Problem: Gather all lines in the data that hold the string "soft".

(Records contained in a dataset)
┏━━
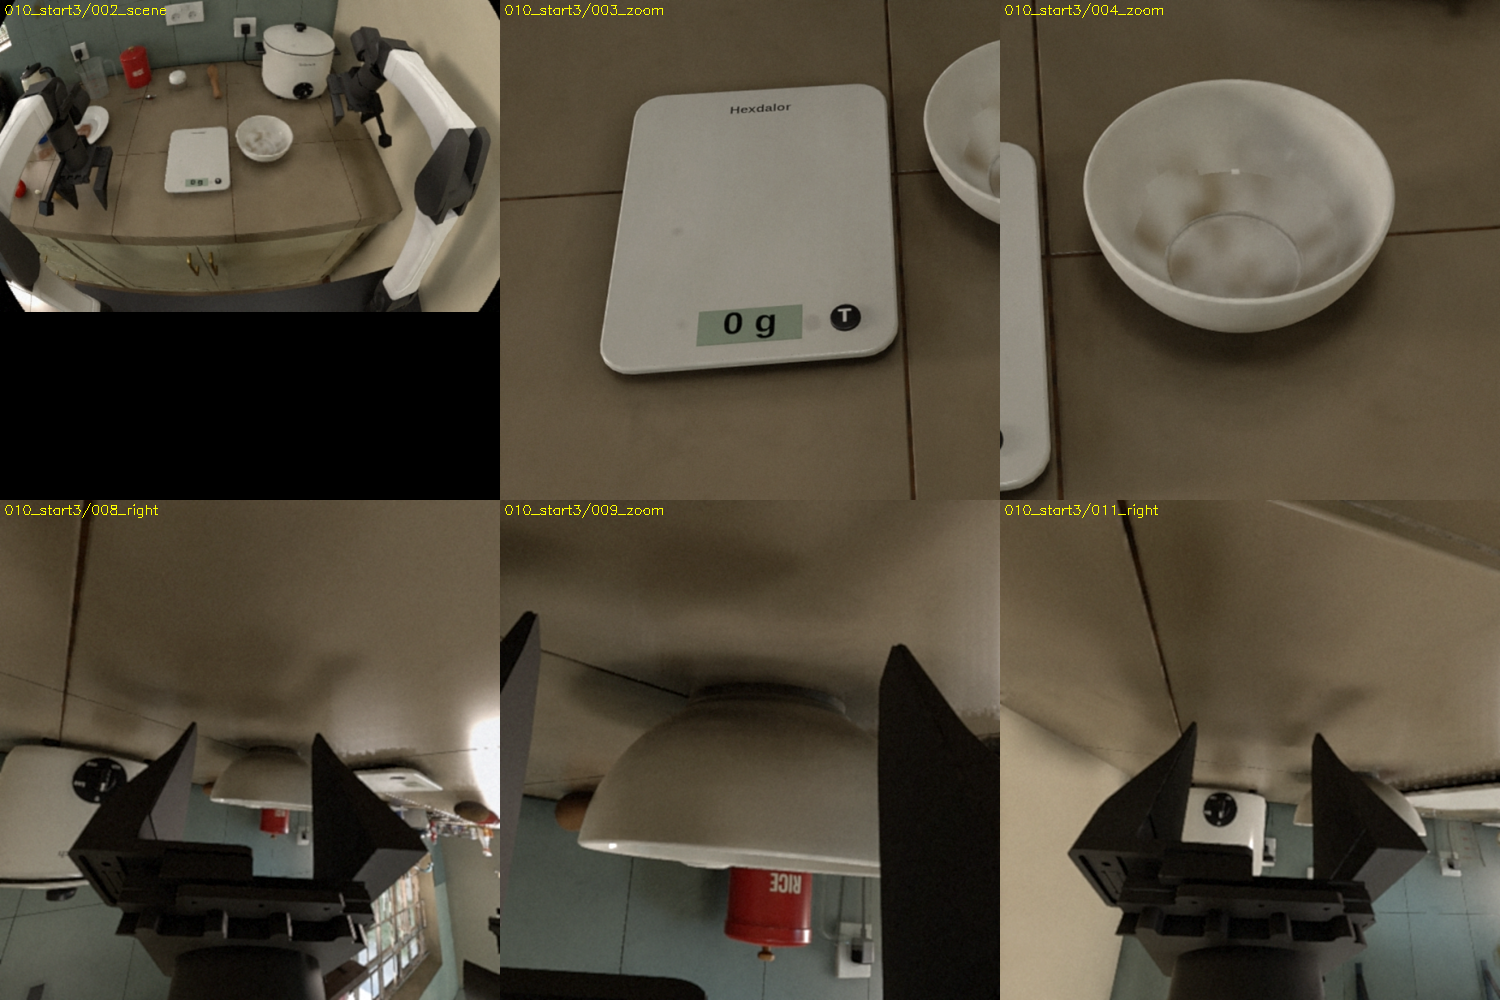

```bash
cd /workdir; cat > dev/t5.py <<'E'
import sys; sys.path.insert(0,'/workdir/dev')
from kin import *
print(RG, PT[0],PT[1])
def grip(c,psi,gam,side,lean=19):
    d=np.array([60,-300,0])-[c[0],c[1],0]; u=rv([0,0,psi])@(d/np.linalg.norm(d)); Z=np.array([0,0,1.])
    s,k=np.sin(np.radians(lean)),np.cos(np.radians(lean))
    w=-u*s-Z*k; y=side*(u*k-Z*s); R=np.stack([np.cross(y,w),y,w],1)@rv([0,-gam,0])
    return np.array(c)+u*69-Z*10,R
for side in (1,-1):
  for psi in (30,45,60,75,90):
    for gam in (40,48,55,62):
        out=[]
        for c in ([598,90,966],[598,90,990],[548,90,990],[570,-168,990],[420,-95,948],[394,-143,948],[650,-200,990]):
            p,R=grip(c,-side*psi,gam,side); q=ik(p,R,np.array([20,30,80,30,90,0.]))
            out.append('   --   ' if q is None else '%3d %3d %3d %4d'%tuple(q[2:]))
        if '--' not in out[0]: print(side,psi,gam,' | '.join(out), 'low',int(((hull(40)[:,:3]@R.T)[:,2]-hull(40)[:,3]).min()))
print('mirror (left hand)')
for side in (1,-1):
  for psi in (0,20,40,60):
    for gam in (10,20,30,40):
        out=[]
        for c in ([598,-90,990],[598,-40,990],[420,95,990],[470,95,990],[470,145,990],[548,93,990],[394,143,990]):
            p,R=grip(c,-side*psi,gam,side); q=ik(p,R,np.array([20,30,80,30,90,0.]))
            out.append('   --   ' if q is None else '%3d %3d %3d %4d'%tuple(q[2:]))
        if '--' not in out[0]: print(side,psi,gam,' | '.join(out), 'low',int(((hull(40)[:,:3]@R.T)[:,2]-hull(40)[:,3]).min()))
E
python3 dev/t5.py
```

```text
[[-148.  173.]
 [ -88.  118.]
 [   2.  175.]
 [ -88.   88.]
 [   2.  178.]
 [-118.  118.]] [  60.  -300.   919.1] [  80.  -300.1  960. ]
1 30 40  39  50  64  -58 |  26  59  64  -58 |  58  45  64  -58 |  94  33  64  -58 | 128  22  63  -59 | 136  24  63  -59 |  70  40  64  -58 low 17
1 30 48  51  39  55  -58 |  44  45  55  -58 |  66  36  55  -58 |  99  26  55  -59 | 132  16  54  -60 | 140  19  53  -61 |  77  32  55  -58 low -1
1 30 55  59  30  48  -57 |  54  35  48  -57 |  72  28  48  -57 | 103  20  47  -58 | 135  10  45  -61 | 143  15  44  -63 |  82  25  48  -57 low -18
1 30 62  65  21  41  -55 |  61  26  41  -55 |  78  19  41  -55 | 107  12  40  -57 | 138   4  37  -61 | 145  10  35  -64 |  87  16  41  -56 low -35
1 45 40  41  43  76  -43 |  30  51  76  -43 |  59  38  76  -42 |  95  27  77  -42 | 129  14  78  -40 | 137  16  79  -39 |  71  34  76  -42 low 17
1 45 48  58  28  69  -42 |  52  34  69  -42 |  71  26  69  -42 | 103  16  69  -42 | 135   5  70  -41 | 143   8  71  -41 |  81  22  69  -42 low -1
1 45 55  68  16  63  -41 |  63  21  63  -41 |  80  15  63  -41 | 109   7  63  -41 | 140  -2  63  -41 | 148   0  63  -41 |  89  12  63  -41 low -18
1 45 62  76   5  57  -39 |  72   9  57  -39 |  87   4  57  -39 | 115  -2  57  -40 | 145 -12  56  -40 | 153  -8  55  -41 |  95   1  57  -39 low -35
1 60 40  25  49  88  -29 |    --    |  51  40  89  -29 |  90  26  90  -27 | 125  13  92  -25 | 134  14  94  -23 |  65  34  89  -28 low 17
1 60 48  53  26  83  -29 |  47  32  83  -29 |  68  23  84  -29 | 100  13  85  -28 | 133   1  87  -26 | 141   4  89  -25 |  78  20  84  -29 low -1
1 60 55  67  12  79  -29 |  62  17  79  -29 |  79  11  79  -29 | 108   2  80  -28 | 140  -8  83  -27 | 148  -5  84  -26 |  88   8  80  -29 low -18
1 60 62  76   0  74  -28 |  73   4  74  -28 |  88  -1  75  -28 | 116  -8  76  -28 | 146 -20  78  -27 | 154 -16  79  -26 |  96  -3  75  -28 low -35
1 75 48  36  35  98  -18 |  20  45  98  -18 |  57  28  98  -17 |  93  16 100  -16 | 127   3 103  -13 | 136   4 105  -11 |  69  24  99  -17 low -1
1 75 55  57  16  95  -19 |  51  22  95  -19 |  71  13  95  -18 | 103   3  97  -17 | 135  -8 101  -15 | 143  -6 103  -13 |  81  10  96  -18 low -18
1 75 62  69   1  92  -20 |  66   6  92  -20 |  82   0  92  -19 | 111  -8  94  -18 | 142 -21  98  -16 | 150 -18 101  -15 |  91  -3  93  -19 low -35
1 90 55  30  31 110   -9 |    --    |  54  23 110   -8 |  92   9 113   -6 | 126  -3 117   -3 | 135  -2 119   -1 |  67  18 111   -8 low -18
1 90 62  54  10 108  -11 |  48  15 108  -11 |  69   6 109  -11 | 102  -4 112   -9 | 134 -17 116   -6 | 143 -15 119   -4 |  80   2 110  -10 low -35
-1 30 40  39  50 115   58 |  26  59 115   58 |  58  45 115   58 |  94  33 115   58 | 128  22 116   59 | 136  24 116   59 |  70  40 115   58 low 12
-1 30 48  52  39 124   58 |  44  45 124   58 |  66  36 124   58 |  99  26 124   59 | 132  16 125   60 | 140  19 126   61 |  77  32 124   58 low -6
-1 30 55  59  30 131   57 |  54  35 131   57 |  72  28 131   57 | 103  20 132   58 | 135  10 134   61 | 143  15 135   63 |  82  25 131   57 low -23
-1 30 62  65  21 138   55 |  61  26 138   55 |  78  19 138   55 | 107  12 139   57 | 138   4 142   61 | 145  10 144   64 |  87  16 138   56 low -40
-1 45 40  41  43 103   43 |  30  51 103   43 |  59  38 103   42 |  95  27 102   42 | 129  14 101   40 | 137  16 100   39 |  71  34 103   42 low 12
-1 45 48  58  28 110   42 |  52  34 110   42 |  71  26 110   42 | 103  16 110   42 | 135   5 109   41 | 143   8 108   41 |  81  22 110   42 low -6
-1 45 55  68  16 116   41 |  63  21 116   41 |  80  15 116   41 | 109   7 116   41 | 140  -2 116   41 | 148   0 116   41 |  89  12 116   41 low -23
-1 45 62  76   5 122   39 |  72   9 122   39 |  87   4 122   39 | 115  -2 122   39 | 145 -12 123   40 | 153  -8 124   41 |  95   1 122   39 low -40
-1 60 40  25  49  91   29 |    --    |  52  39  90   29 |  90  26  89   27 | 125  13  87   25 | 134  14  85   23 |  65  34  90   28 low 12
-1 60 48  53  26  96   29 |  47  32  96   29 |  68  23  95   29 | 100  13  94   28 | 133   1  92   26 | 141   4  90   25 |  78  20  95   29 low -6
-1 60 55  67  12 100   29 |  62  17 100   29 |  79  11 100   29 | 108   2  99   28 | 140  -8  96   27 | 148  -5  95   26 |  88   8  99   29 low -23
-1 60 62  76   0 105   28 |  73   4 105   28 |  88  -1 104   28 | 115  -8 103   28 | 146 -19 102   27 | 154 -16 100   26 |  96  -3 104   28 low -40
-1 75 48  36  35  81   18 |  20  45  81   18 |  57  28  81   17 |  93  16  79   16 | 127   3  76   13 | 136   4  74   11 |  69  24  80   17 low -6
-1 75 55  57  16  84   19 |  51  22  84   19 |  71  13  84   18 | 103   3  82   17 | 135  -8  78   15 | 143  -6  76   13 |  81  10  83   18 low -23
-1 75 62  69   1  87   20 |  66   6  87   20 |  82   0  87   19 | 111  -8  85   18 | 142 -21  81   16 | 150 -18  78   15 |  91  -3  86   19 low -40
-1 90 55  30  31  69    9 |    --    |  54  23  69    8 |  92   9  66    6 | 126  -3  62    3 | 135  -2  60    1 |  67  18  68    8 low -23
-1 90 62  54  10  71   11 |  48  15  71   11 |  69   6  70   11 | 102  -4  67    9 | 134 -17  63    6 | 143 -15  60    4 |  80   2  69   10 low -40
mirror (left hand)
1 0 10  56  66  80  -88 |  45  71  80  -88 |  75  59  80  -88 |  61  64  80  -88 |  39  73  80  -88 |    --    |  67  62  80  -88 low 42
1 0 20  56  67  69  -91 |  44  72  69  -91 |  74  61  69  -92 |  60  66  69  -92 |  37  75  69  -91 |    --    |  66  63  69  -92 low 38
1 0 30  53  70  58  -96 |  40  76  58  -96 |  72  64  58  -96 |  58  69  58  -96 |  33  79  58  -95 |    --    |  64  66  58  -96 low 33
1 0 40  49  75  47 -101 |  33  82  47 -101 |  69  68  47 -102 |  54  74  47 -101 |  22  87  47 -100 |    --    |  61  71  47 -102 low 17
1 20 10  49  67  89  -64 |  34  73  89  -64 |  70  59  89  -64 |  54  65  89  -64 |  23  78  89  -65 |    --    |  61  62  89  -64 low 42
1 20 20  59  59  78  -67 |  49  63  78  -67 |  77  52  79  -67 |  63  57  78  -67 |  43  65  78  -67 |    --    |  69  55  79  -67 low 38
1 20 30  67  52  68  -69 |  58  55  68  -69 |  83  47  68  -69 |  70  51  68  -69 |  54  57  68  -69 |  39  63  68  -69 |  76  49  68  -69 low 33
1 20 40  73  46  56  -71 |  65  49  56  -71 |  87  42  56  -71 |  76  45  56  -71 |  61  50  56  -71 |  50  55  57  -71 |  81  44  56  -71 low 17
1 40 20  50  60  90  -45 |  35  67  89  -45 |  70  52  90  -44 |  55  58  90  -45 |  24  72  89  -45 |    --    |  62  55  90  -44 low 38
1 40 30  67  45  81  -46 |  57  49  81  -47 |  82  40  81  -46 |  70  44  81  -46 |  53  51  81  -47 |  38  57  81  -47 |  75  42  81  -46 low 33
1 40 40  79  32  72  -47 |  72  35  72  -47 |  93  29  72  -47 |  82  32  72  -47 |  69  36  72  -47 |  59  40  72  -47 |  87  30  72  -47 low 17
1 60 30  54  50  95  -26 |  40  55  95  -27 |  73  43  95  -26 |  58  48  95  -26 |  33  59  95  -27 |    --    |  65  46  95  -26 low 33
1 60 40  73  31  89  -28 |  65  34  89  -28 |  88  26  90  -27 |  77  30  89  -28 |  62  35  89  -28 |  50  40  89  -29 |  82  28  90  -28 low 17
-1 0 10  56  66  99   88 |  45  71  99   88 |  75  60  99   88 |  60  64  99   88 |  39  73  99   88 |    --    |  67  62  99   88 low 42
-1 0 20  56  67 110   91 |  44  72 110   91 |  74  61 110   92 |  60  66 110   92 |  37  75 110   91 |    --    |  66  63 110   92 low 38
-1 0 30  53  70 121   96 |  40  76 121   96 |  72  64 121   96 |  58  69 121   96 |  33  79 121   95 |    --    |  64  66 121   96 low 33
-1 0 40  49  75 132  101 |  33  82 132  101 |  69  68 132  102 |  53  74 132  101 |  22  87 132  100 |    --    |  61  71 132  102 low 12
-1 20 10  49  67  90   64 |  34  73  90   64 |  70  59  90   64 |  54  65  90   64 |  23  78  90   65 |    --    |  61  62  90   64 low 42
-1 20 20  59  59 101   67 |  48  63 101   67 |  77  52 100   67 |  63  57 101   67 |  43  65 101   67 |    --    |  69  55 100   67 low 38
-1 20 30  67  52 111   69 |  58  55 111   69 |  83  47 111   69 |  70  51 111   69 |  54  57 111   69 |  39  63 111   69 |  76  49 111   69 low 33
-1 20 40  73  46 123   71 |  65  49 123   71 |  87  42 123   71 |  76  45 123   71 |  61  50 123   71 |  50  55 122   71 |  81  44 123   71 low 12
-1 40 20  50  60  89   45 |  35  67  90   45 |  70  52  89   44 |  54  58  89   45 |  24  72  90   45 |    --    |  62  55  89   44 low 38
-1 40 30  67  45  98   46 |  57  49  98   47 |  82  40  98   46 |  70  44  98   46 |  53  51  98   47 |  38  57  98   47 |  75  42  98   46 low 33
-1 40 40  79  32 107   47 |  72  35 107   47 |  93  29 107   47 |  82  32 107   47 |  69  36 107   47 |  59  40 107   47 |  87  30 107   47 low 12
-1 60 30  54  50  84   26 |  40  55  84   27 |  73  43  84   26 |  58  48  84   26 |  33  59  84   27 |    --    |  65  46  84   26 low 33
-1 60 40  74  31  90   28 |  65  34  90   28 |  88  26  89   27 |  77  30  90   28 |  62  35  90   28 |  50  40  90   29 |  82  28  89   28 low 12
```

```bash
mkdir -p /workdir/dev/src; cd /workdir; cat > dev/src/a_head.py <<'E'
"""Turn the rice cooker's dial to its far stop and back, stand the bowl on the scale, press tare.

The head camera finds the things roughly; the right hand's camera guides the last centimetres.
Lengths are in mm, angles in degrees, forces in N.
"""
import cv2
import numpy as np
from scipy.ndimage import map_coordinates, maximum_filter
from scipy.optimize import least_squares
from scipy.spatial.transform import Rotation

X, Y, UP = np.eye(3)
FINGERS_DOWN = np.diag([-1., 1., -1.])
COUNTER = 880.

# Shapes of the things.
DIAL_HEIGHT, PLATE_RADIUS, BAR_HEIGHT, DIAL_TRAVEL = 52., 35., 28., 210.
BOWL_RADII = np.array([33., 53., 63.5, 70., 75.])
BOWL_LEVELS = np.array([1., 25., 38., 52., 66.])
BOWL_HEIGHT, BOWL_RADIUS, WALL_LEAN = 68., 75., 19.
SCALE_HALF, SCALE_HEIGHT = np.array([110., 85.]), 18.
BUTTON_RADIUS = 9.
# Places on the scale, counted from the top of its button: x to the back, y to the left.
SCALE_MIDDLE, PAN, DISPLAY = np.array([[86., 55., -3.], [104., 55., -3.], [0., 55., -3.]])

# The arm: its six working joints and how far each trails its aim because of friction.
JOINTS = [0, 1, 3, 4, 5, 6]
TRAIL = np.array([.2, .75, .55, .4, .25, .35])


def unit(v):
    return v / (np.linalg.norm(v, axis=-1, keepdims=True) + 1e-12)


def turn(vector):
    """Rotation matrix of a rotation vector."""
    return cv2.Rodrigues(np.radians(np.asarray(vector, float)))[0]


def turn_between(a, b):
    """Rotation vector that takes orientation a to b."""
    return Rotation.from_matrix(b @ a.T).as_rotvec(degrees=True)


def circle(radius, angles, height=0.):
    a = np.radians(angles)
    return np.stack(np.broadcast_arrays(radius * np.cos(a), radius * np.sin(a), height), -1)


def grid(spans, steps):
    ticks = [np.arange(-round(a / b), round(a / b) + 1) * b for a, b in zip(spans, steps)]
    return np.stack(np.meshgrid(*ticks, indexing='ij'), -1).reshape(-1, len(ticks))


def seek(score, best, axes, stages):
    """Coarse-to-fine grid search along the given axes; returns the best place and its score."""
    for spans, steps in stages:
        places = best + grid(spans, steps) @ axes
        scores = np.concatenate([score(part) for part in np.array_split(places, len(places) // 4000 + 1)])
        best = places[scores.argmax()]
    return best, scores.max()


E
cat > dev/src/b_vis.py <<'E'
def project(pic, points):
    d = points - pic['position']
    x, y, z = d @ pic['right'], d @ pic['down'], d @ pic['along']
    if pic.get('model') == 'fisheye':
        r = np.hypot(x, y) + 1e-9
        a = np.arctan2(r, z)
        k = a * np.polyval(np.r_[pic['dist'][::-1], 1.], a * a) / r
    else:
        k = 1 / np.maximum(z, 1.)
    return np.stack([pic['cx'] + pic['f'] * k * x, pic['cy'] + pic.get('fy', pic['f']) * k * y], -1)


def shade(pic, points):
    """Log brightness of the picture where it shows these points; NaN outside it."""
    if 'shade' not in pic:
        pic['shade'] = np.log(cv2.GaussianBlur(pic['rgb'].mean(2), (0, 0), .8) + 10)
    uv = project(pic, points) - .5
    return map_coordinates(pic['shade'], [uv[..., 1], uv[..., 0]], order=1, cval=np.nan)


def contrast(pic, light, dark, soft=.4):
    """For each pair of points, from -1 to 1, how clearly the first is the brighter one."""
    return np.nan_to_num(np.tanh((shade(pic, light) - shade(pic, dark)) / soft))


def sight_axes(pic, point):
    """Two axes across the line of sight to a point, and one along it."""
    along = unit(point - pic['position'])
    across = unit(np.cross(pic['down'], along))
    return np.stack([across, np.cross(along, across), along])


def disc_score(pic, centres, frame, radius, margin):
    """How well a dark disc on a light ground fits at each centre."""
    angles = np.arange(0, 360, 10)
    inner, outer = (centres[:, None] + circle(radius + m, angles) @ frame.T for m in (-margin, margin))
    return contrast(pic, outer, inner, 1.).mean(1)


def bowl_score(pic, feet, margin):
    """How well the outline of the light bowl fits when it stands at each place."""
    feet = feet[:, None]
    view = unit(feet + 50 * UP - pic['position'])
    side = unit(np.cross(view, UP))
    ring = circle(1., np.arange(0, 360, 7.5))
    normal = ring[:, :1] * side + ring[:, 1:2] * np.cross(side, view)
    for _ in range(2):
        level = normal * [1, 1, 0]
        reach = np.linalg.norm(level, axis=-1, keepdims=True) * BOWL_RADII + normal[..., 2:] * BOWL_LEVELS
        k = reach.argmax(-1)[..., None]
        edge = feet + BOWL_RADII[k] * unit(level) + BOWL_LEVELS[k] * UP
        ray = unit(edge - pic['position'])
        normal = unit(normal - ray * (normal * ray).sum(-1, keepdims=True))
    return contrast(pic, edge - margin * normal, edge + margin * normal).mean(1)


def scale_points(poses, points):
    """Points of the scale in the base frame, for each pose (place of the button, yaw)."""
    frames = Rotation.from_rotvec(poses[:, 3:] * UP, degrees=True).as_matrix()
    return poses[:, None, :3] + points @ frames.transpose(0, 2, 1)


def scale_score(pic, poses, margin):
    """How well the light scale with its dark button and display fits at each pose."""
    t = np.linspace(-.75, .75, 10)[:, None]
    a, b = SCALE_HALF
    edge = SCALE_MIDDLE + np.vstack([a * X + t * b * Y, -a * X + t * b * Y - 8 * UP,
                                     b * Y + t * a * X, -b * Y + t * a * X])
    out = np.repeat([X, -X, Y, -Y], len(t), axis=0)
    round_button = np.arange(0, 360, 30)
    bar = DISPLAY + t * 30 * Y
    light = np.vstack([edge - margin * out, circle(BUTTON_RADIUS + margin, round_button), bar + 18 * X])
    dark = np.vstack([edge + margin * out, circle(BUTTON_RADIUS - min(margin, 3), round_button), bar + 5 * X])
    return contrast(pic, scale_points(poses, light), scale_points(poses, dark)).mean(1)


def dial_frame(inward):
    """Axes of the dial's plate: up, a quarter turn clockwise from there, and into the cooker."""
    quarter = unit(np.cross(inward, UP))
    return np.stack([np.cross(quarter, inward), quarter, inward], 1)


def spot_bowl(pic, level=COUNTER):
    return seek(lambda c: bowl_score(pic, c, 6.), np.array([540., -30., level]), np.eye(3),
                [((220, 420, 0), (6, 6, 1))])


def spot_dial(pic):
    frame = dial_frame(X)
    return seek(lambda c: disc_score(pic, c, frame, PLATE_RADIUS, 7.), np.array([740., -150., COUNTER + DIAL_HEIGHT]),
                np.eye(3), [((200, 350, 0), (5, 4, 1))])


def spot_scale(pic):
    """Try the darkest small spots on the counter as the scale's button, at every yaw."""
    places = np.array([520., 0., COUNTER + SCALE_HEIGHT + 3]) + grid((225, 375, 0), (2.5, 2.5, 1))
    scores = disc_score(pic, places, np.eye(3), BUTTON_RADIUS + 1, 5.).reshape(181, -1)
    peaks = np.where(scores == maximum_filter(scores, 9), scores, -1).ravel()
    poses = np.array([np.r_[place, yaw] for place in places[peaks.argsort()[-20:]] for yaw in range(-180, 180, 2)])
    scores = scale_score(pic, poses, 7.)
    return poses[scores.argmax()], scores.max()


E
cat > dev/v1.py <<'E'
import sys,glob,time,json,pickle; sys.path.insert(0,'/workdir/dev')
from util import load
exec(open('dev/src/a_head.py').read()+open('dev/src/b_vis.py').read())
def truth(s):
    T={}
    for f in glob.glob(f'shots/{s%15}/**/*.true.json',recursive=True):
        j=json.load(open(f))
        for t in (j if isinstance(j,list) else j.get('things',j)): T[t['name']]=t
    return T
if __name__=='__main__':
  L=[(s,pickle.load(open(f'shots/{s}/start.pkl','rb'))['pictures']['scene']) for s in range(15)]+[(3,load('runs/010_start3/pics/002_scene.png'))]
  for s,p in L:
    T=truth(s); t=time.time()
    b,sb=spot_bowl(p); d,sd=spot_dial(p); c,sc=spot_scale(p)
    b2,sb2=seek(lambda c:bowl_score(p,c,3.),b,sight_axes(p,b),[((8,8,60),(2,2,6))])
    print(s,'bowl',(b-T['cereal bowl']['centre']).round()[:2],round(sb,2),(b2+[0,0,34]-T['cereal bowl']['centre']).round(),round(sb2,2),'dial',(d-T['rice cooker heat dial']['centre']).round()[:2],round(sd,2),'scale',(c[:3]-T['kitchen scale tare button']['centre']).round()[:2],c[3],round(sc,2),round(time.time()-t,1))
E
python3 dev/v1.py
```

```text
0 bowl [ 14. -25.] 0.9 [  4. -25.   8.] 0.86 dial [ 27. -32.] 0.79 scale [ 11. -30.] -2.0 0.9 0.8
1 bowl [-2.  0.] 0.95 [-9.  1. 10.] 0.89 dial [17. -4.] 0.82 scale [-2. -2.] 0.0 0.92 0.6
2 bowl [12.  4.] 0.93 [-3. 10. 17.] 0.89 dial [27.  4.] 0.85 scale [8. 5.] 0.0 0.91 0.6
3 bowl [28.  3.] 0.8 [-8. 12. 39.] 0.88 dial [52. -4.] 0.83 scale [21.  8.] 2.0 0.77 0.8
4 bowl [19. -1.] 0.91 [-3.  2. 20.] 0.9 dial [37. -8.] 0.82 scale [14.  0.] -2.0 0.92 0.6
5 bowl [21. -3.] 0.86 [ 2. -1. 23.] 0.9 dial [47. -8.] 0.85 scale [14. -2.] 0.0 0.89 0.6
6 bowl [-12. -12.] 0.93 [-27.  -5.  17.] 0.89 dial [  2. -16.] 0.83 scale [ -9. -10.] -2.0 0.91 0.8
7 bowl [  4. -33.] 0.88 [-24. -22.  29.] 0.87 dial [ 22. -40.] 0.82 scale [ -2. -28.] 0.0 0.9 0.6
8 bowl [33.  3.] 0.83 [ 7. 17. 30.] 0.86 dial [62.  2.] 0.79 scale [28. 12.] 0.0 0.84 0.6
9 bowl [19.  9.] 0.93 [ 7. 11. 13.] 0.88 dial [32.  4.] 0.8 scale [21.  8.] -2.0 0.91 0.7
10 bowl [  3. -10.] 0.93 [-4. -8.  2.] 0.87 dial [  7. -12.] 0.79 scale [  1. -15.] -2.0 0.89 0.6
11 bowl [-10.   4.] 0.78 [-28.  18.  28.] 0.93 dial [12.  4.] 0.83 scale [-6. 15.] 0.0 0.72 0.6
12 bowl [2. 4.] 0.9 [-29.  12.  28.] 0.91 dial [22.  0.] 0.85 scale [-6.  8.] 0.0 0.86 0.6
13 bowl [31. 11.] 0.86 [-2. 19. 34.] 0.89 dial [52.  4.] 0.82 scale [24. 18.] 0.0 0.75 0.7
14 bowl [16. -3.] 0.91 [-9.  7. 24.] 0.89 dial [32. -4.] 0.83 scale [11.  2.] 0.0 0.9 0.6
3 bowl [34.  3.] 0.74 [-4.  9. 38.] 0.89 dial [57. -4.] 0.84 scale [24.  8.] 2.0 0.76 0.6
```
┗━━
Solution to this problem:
def contrast(pic, light, dark, soft=.4):
    return np.nan_to_num(np.tanh((shade(pic, light) - shade(pic, dark)) / soft))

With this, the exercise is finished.